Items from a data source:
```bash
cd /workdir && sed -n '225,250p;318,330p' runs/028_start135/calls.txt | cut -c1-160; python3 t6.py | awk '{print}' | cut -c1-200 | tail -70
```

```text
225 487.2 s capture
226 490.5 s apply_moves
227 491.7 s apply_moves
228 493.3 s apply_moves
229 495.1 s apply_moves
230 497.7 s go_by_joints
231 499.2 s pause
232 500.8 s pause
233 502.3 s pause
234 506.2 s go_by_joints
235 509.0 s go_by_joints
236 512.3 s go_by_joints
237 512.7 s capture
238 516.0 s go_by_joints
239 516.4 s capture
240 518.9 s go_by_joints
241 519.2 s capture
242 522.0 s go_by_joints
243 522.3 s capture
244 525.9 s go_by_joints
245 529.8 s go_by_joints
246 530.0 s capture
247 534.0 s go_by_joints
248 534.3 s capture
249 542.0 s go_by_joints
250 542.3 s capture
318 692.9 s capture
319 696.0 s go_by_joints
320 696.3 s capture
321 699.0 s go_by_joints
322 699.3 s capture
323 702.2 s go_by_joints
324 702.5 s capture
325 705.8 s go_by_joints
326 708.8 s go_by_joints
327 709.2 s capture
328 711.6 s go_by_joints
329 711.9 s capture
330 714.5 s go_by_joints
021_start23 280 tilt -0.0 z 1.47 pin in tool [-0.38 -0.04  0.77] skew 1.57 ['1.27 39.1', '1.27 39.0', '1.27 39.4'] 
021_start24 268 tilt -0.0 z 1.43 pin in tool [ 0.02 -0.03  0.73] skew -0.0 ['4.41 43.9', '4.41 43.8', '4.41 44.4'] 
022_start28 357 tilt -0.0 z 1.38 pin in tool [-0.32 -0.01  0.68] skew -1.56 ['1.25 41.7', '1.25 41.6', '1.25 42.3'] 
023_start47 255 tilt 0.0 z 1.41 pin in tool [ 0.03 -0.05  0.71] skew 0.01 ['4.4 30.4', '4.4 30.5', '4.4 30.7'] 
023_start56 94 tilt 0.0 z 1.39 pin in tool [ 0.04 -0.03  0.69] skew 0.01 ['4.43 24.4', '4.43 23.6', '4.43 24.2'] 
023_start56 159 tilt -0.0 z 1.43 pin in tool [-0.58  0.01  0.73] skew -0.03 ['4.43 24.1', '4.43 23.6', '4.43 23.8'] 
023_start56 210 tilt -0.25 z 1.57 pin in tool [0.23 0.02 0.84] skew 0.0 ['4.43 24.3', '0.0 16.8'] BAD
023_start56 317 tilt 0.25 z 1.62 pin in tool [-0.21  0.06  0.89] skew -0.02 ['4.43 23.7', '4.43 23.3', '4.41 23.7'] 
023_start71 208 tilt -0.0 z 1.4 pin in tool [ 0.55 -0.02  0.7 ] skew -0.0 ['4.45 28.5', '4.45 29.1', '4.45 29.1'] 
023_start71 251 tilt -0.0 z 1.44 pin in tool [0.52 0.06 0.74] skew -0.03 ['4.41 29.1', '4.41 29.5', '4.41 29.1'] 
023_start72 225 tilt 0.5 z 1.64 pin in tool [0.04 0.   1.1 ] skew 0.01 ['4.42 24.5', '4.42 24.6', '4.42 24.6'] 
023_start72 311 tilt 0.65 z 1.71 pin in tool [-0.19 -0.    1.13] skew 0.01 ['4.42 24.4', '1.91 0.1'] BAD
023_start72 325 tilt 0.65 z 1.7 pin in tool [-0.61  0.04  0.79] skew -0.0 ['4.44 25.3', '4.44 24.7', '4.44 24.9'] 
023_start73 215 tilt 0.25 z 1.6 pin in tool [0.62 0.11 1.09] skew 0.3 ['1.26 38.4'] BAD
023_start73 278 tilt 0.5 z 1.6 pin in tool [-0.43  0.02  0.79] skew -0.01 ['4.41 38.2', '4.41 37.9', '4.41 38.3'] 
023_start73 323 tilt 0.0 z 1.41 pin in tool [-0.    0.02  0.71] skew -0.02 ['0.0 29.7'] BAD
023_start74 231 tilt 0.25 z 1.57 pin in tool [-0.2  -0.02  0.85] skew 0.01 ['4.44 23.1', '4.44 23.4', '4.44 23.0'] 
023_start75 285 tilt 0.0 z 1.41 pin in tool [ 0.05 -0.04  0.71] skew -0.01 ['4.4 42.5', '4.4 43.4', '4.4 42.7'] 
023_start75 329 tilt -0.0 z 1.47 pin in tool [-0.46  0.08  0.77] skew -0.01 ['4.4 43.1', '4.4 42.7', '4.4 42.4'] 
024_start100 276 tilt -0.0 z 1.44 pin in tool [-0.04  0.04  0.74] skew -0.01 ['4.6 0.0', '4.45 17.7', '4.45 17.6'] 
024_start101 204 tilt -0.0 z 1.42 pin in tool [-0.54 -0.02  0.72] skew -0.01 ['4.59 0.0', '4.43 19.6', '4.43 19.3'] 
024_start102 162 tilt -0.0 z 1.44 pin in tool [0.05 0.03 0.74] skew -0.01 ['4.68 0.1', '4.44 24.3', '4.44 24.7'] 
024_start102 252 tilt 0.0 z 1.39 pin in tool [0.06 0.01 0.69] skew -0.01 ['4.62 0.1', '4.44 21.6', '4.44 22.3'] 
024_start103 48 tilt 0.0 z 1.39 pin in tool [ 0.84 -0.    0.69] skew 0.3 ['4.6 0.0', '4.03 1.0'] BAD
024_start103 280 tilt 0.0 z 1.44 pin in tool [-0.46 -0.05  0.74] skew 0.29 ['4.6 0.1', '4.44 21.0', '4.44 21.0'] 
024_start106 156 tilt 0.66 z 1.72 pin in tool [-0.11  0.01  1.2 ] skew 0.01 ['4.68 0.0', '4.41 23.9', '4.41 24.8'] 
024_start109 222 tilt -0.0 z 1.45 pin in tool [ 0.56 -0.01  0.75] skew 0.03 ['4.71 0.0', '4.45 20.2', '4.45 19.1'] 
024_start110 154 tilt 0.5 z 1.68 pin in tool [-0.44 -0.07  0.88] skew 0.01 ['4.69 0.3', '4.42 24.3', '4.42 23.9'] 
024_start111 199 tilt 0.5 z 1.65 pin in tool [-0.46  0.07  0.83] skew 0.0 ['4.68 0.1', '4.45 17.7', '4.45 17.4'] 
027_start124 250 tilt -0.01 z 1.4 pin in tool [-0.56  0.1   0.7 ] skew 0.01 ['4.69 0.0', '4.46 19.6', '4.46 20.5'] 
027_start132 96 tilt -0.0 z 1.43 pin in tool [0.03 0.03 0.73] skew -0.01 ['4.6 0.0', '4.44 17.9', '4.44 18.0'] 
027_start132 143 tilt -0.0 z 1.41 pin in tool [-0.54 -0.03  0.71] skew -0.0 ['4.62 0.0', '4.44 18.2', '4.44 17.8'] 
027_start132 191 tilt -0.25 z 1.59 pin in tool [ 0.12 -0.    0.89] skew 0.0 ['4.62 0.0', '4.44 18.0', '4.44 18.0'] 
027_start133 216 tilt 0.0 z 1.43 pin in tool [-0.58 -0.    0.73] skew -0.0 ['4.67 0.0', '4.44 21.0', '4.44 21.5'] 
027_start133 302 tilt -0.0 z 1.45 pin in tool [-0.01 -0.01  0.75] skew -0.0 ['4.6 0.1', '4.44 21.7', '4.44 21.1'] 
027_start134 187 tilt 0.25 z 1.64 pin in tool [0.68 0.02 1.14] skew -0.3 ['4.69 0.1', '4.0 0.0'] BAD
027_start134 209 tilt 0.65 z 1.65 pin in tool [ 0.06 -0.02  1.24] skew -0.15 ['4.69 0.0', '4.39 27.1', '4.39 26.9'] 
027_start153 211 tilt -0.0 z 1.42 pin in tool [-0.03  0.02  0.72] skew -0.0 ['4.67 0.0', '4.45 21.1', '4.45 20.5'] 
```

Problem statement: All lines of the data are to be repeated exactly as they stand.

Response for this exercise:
```bash
cd /workdir && sed -n '225,250p;318,330p' runs/028_start135/calls.txt | cut -c1-160; python3 t6.py | awk '{print}' | cut -c1-200 | tail -70
```

```text
225 487.2 s capture
226 490.5 s apply_moves
227 491.7 s apply_moves
228 493.3 s apply_moves
229 495.1 s apply_moves
230 497.7 s go_by_joints
231 499.2 s pause
232 500.8 s pause
233 502.3 s pause
234 506.2 s go_by_joints
235 509.0 s go_by_joints
236 512.3 s go_by_joints
237 512.7 s capture
238 516.0 s go_by_joints
239 516.4 s capture
240 518.9 s go_by_joints
241 519.2 s capture
242 522.0 s go_by_joints
243 522.3 s capture
244 525.9 s go_by_joints
245 529.8 s go_by_joints
246 530.0 s capture
247 534.0 s go_by_joints
248 534.3 s capture
249 542.0 s go_by_joints
250 542.3 s capture
318 692.9 s capture
319 696.0 s go_by_joints
320 696.3 s capture
321 699.0 s go_by_joints
322 699.3 s capture
323 702.2 s go_by_joints
324 702.5 s capture
325 705.8 s go_by_joints
326 708.8 s go_by_joints
327 709.2 s capture
328 711.6 s go_by_joints
329 711.9 s capture
330 714.5 s go_by_joints
021_start23 280 tilt -0.0 z 1.47 pin in tool [-0.38 -0.04  0.77] skew 1.57 ['1.27 39.1', '1.27 39.0', '1.27 39.4'] 
021_start24 268 tilt -0.0 z 1.43 pin in tool [ 0.02 -0.03  0.73] skew -0.0 ['4.41 43.9', '4.41 43.8', '4.41 44.4'] 
022_start28 357 tilt -0.0 z 1.38 pin in tool [-0.32 -0.01  0.68] skew -1.56 ['1.25 41.7', '1.25 41.6', '1.25 42.3'] 
023_start47 255 tilt 0.0 z 1.41 pin in tool [ 0.03 -0.05  0.71] skew 0.01 ['4.4 30.4', '4.4 30.5', '4.4 30.7'] 
023_start56 94 tilt 0.0 z 1.39 pin in tool [ 0.04 -0.03  0.69] skew 0.01 ['4.43 24.4', '4.43 23.6', '4.43 24.2'] 
023_start56 159 tilt -0.0 z 1.43 pin in tool [-0.58  0.01  0.73] skew -0.03 ['4.43 24.1', '4.43 23.6', '4.43 23.8'] 
023_start56 210 tilt -0.25 z 1.57 pin in tool [0.23 0.02 0.84] skew 0.0 ['4.43 24.3', '0.0 16.8'] BAD
023_start56 317 tilt 0.25 z 1.62 pin in tool [-0.21  0.06  0.89] skew -0.02 ['4.43 23.7', '4.43 23.3', '4.41 23.7'] 
023_start71 208 tilt -0.0 z 1.4 pin in tool [ 0.55 -0.02  0.7 ] skew -0.0 ['4.45 28.5', '4.45 29.1', '4.45 29.1'] 
023_start71 251 tilt -0.0 z 1.44 pin in tool [0.52 0.06 0.74] skew -0.03 ['4.41 29.1', '4.41 29.5', '4.41 29.1'] 
023_start72 225 tilt 0.5 z 1.64 pin in tool [0.04 0.   1.1 ] skew 0.01 ['4.42 24.5', '4.42 24.6', '4.42 24.6'] 
023_start72 311 tilt 0.65 z 1.71 pin in tool [-0.19 -0.    1.13] skew 0.01 ['4.42 24.4', '1.91 0.1'] BAD
023_start72 325 tilt 0.65 z 1.7 pin in tool [-0.61  0.04  0.79] skew -0.0 ['4.44 25.3', '4.44 24.7', '4.44 24.9'] 
023_start73 215 tilt 0.25 z 1.6 pin in tool [0.62 0.11 1.09] skew 0.3 ['1.26 38.4'] BAD
023_start73 278 tilt 0.5 z 1.6 pin in tool [-0.43  0.02  0.79] skew -0.01 ['4.41 38.2', '4.41 37.9', '4.41 38.3'] 
023_start73 323 tilt 0.0 z 1.41 pin in tool [-0.    0.02  0.71] skew -0.02 ['0.0 29.7'] BAD
023_start74 231 tilt 0.25 z 1.57 pin in tool [-0.2  -0.02  0.85] skew 0.01 ['4.44 23.1', '4.44 23.4', '4.44 23.0'] 
023_start75 285 tilt 0.0 z 1.41 pin in tool [ 0.05 -0.04  0.71] skew -0.01 ['4.4 42.5', '4.4 43.4', '4.4 42.7'] 
023_start75 329 tilt -0.0 z 1.47 pin in tool [-0.46  0.08  0.77] skew -0.01 ['4.4 43.1', '4.4 42.7', '4.4 42.4'] 
024_start100 276 tilt -0.0 z 1.44 pin in tool [-0.04  0.04  0.74] skew -0.01 ['4.6 0.0', '4.45 17.7', '4.45 17.6'] 
024_start101 204 tilt -0.0 z 1.42 pin in tool [-0.54 -0.02  0.72] skew -0.01 ['4.59 0.0', '4.43 19.6', '4.43 19.3'] 
024_start102 162 tilt -0.0 z 1.44 pin in tool [0.05 0.03 0.74] skew -0.01 ['4.68 0.1', '4.44 24.3', '4.44 24.7'] 
024_start102 252 tilt 0.0 z 1.39 pin in tool [0.06 0.01 0.69] skew -0.01 ['4.62 0.1', '4.44 21.6', '4.44 22.3'] 
024_start103 48 tilt 0.0 z 1.39 pin in tool [ 0.84 -0.    0.69] skew 0.3 ['4.6 0.0', '4.03 1.0'] BAD
024_start103 280 tilt 0.0 z 1.44 pin in tool [-0.46 -0.05  0.74] skew 0.29 ['4.6 0.1', '4.44 21.0', '4.44 21.0'] 
024_start106 156 tilt 0.66 z 1.72 pin in tool [-0.11  0.01  1.2 ] skew 0.01 ['4.68 0.0', '4.41 23.9', '4.41 24.8'] 
024_start109 222 tilt -0.0 z 1.45 pin in tool [ 0.56 -0.01  0.75] skew 0.03 ['4.71 0.0', '4.45 20.2', '4.45 19.1'] 
024_start110 154 tilt 0.5 z 1.68 pin in tool [-0.44 -0.07  0.88] skew 0.01 ['4.69 0.3', '4.42 24.3', '4.42 23.9'] 
024_start111 199 tilt 0.5 z 1.65 pin in tool [-0.46  0.07  0.83] skew 0.0 ['4.68 0.1', '4.45 17.7', '4.45 17.4'] 
027_start124 250 tilt -0.01 z 1.4 pin in tool [-0.56  0.1   0.7 ] skew 0.01 ['4.69 0.0', '4.46 19.6', '4.46 20.5'] 
027_start132 96 tilt -0.0 z 1.43 pin in tool [0.03 0.03 0.73] skew -0.01 ['4.6 0.0', '4.44 17.9', '4.44 18.0'] 
027_start132 143 tilt -0.0 z 1.41 pin in tool [-0.54 -0.03  0.71] skew -0.0 ['4.62 0.0', '4.44 18.2', '4.44 17.8'] 
027_start132 191 tilt -0.25 z 1.59 pin in tool [ 0.12 -0.    0.89] skew 0.0 ['4.62 0.0', '4.44 18.0', '4.44 18.0'] 
027_start133 216 tilt 0.0 z 1.43 pin in tool [-0.58 -0.    0.73] skew -0.0 ['4.67 0.0', '4.44 21.0', '4.44 21.5'] 
027_start133 302 tilt -0.0 z 1.45 pin in tool [-0.01 -0.01  0.75] skew -0.0 ['4.6 0.1', '4.44 21.7', '4.44 21.1'] 
027_start134 187 tilt 0.25 z 1.64 pin in tool [0.68 0.02 1.14] skew -0.3 ['4.69 0.1', '4.0 0.0'] BAD
027_start134 209 tilt 0.65 z 1.65 pin in tool [ 0.06 -0.02  1.24] skew -0.15 ['4.69 0.0', '4.39 27.1', '4.39 26.9'] 
027_start153 211 tilt -0.0 z 1.42 pin in tool [-0.03  0.02  0.72] skew -0.0 ['4.67 0.0', '4.45 21.1', '4.45 20.5'] 
```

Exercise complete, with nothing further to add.